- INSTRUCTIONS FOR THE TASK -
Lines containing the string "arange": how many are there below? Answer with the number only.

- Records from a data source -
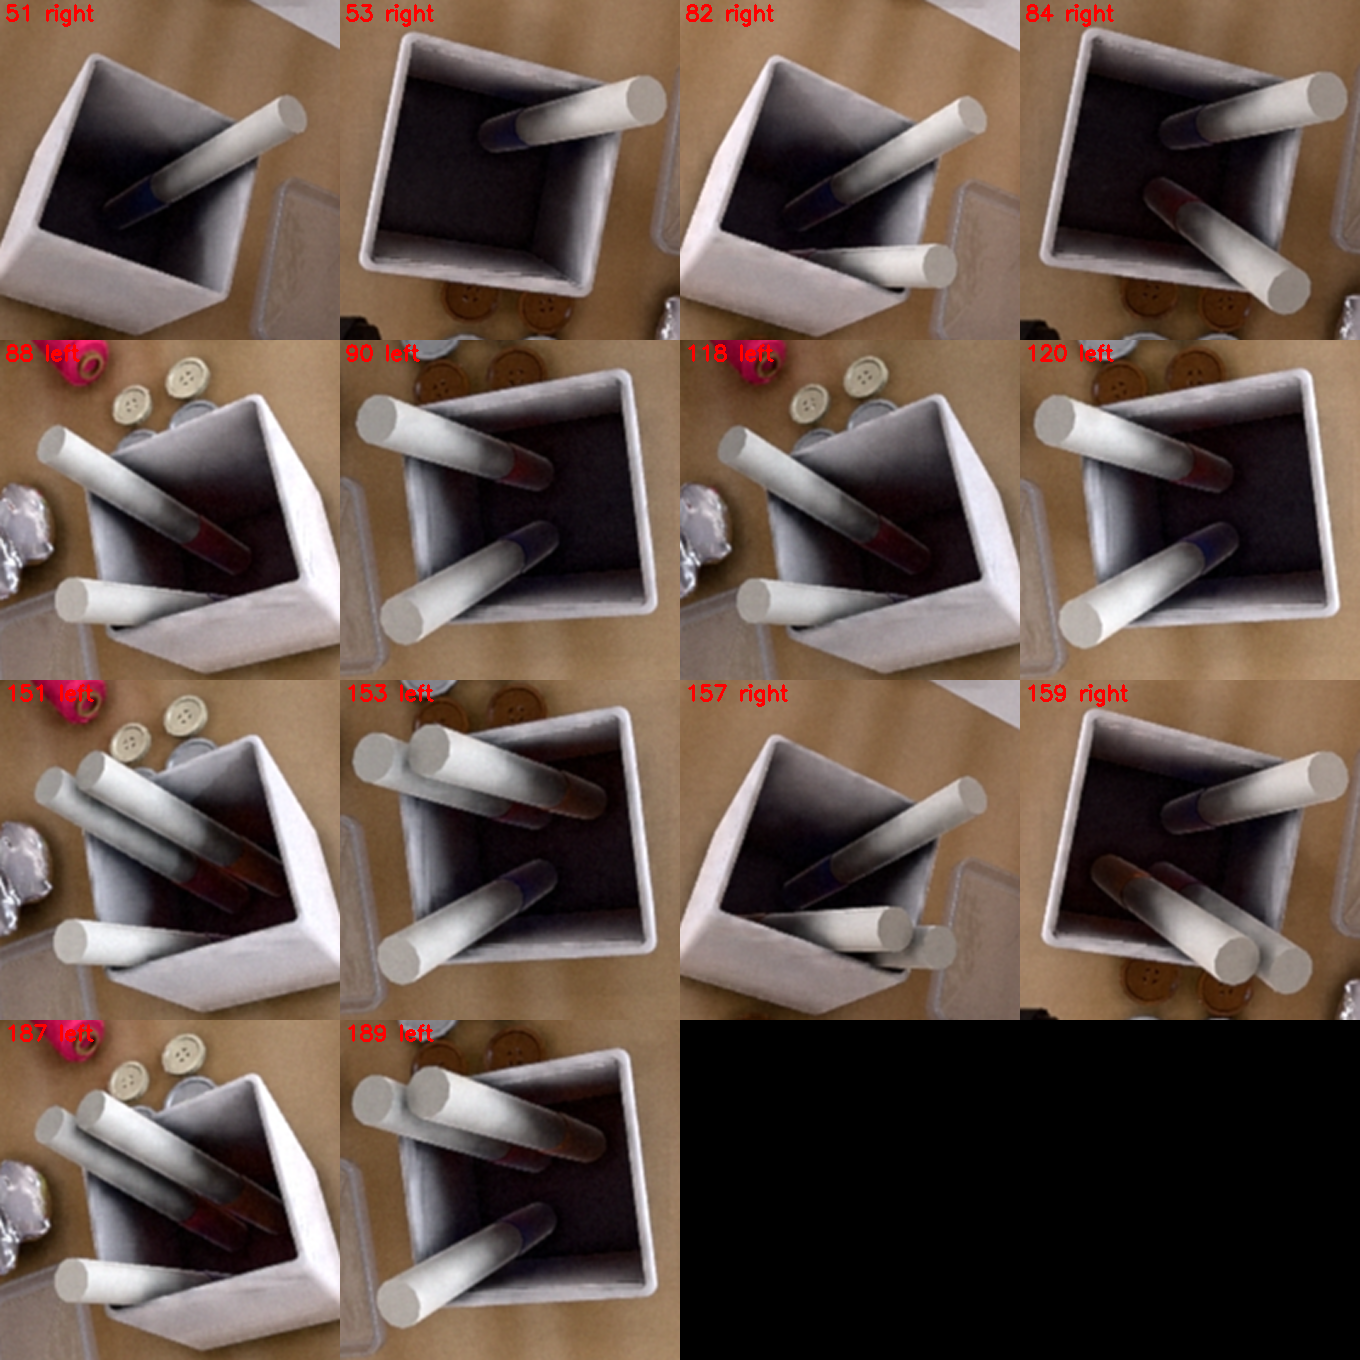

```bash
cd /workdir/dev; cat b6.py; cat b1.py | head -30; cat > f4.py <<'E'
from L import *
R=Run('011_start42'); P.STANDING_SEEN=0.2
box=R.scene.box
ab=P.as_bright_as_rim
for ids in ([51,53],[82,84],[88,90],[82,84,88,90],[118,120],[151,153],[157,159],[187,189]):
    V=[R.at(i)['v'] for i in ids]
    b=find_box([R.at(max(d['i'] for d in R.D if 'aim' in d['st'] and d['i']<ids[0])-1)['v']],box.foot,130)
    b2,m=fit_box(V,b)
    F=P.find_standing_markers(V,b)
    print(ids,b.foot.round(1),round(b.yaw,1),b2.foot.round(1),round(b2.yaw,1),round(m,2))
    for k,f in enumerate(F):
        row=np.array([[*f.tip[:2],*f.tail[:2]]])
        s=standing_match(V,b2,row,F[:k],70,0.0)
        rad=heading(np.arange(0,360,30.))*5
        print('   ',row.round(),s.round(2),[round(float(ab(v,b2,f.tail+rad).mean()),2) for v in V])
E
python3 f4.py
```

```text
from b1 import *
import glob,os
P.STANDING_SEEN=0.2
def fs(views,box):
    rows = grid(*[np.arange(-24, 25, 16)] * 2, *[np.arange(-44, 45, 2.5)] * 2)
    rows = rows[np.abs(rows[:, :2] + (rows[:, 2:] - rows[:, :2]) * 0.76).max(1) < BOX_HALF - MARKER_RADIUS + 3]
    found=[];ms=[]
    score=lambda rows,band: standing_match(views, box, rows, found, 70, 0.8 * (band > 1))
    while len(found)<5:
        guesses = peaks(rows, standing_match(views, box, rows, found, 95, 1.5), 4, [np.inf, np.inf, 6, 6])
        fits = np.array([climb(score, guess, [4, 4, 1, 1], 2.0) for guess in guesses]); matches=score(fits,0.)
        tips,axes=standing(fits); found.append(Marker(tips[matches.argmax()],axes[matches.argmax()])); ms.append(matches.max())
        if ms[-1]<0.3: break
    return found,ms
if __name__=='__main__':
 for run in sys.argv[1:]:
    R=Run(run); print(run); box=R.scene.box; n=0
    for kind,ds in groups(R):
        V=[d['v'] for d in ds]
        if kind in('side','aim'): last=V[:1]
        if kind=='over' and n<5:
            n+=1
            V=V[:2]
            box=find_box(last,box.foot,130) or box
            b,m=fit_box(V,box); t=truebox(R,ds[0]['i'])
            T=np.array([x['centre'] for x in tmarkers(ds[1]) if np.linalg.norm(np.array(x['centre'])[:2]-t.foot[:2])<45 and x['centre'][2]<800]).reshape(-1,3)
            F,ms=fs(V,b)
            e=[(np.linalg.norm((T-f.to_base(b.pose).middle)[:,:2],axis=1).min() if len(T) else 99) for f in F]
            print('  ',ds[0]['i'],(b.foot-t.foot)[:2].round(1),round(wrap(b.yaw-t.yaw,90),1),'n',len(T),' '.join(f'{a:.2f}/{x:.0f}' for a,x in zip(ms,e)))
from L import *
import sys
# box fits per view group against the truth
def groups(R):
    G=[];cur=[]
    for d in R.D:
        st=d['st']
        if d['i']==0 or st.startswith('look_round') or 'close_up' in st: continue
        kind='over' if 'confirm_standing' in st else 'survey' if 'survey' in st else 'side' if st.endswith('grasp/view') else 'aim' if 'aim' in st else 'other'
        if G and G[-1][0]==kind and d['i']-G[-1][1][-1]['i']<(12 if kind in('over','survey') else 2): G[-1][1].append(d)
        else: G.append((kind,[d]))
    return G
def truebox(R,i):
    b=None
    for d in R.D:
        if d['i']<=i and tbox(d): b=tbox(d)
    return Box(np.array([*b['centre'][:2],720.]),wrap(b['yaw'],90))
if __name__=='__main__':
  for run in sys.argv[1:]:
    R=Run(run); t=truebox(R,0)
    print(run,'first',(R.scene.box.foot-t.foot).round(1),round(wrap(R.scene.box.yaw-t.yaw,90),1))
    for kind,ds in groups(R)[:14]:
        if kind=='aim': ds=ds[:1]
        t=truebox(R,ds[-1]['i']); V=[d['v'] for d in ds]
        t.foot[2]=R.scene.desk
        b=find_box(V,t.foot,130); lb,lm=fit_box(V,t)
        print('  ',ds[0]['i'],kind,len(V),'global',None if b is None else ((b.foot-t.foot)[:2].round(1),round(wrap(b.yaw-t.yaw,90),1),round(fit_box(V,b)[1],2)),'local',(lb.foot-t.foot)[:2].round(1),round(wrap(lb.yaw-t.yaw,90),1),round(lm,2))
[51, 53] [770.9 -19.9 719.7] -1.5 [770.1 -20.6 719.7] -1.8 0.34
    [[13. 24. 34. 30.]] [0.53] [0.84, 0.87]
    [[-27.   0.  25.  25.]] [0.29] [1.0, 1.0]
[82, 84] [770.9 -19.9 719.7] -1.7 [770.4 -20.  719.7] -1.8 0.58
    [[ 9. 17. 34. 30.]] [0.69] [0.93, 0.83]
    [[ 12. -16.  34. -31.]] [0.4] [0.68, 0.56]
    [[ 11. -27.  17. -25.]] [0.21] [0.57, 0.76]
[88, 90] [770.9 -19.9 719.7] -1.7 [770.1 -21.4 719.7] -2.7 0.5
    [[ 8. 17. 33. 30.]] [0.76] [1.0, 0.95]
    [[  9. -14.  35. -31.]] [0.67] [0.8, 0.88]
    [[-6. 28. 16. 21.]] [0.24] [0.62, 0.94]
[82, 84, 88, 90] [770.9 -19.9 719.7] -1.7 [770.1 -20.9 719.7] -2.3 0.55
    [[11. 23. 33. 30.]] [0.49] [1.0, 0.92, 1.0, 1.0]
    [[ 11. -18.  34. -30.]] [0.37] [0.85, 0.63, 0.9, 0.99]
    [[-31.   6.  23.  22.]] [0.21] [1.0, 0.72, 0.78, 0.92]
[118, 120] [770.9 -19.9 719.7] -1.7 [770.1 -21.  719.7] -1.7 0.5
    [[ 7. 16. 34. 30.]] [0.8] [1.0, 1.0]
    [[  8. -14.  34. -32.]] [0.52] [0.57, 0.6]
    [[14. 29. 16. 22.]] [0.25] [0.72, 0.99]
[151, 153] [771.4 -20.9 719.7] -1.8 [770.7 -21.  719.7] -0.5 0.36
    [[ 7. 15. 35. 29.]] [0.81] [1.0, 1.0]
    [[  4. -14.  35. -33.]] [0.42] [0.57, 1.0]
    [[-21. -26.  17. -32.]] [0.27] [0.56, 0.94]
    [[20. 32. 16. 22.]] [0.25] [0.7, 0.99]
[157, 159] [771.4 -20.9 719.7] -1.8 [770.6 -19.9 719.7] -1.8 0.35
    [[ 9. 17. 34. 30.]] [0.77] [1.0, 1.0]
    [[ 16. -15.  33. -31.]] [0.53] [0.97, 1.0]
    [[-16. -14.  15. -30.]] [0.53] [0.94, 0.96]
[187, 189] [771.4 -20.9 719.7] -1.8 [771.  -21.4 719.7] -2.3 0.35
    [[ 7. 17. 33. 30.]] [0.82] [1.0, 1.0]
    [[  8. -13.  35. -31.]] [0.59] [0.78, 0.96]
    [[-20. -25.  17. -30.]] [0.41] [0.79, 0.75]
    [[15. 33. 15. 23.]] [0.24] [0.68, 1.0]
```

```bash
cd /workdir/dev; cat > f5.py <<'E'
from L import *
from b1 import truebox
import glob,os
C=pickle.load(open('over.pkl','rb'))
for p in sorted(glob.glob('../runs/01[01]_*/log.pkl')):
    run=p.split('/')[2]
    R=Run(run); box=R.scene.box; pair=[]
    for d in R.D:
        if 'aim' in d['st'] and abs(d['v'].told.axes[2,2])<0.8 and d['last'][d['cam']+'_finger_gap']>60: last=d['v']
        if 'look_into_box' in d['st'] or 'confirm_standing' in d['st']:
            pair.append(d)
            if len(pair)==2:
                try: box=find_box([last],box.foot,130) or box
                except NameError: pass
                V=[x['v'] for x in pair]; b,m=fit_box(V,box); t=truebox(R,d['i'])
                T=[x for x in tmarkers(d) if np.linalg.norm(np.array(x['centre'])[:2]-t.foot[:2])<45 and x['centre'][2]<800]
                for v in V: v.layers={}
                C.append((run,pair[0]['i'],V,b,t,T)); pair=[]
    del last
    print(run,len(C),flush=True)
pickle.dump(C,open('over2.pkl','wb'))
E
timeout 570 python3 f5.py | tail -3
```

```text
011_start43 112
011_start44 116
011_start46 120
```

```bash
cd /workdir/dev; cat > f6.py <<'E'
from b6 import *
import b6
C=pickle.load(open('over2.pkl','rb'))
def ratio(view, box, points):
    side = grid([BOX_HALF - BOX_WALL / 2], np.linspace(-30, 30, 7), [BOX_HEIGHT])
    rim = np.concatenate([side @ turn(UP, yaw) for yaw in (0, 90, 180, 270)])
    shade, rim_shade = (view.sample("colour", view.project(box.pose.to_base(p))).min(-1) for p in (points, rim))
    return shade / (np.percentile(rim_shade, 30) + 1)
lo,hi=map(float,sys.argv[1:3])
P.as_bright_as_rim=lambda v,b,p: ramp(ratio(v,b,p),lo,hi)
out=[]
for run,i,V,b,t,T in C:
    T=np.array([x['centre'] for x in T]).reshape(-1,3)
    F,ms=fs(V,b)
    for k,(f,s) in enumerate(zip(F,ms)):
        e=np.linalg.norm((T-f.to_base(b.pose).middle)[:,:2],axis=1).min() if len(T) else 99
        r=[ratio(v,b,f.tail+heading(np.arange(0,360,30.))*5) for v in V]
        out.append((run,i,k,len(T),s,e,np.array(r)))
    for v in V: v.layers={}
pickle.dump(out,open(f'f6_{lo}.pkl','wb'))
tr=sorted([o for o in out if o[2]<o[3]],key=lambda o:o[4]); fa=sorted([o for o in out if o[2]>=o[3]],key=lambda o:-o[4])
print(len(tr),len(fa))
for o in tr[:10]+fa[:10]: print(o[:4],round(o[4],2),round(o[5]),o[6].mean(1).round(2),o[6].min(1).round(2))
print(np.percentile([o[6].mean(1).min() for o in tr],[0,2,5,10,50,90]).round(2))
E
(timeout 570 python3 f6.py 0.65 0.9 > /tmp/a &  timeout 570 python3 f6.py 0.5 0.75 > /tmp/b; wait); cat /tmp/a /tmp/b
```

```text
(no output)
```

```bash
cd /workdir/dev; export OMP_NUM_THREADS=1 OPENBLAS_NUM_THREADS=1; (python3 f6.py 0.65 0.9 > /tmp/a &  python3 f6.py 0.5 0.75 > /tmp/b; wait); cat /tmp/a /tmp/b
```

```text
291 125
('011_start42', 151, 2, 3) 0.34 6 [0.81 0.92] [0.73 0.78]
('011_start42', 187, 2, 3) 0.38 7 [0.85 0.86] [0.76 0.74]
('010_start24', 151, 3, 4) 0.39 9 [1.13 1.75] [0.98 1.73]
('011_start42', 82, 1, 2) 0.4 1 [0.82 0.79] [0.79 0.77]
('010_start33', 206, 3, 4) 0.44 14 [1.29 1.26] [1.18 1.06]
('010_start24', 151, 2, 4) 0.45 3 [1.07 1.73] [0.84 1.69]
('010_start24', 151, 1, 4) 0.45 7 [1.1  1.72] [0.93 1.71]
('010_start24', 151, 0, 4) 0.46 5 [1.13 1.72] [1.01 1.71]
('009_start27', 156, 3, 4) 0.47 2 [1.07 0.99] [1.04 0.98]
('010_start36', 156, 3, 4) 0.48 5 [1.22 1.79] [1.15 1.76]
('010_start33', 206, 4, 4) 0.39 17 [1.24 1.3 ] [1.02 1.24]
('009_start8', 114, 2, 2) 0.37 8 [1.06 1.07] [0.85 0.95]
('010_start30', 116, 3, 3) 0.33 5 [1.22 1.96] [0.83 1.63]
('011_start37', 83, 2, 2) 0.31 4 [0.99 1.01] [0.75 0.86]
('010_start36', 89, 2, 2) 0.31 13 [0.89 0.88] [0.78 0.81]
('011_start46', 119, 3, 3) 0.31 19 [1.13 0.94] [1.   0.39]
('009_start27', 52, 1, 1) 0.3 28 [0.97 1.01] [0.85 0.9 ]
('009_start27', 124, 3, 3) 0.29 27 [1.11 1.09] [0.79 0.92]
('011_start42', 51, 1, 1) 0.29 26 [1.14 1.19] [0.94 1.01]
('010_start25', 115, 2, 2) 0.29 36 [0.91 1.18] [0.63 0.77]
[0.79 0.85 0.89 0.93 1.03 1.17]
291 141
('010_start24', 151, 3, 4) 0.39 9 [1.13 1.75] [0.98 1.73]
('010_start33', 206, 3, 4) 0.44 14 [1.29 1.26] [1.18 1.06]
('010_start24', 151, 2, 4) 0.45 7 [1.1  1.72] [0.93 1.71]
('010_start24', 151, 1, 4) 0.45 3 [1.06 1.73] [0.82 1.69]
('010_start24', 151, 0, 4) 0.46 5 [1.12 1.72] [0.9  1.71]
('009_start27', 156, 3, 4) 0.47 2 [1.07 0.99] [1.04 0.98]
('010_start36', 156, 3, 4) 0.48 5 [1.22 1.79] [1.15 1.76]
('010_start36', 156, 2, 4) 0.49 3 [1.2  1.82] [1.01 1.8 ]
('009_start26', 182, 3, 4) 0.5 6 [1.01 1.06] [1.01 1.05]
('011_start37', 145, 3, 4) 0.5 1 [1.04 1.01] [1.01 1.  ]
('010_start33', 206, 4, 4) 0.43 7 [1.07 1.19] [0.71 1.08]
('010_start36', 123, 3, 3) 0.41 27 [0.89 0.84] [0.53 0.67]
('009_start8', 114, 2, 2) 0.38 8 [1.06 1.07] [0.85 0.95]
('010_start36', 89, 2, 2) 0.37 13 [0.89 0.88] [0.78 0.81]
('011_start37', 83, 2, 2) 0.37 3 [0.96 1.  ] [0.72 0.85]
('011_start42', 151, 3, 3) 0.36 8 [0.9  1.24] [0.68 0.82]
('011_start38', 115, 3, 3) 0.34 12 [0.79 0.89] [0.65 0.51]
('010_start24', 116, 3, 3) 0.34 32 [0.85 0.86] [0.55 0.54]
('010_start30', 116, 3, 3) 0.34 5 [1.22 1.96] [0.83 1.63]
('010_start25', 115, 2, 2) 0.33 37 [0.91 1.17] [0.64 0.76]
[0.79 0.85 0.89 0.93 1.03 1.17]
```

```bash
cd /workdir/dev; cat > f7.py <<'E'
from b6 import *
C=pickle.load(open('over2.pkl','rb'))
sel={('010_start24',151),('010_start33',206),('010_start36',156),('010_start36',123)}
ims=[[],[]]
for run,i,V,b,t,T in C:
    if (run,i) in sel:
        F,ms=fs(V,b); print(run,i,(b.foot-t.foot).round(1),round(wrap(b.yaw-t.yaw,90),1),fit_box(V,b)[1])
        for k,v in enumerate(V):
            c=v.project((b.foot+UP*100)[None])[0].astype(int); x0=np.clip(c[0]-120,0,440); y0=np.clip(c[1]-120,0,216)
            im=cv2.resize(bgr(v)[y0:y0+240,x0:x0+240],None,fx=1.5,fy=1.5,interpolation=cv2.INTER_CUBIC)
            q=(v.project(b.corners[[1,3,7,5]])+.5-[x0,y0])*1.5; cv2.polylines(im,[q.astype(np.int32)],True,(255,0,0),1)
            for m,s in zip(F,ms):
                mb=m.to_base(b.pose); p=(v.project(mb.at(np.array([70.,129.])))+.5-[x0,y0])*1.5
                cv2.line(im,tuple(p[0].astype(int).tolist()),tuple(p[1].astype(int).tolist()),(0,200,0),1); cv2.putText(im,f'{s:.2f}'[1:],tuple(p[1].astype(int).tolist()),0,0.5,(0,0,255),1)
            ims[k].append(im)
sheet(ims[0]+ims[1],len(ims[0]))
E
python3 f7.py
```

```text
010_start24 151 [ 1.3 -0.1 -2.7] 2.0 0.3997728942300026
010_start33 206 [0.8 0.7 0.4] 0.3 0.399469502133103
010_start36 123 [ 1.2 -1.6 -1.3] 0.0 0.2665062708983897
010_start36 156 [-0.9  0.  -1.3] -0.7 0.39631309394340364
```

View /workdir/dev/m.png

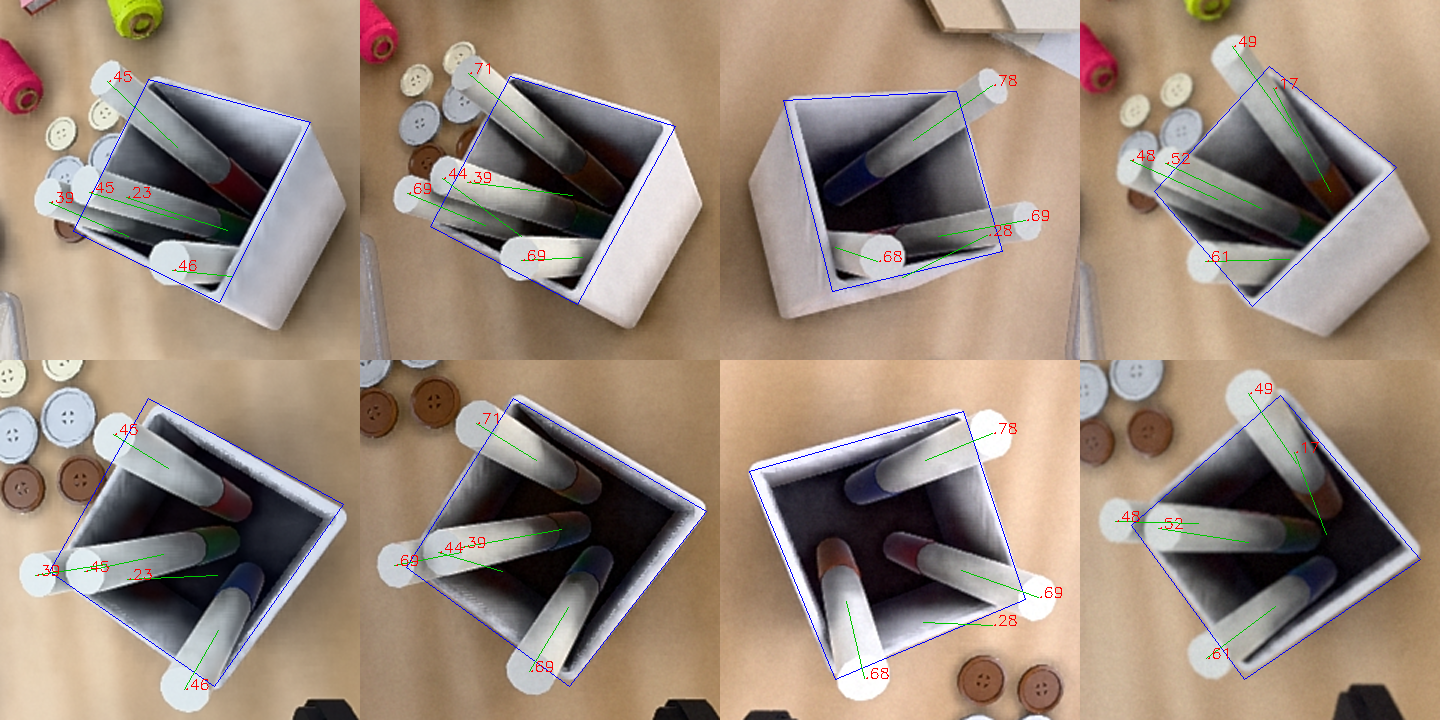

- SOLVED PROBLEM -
3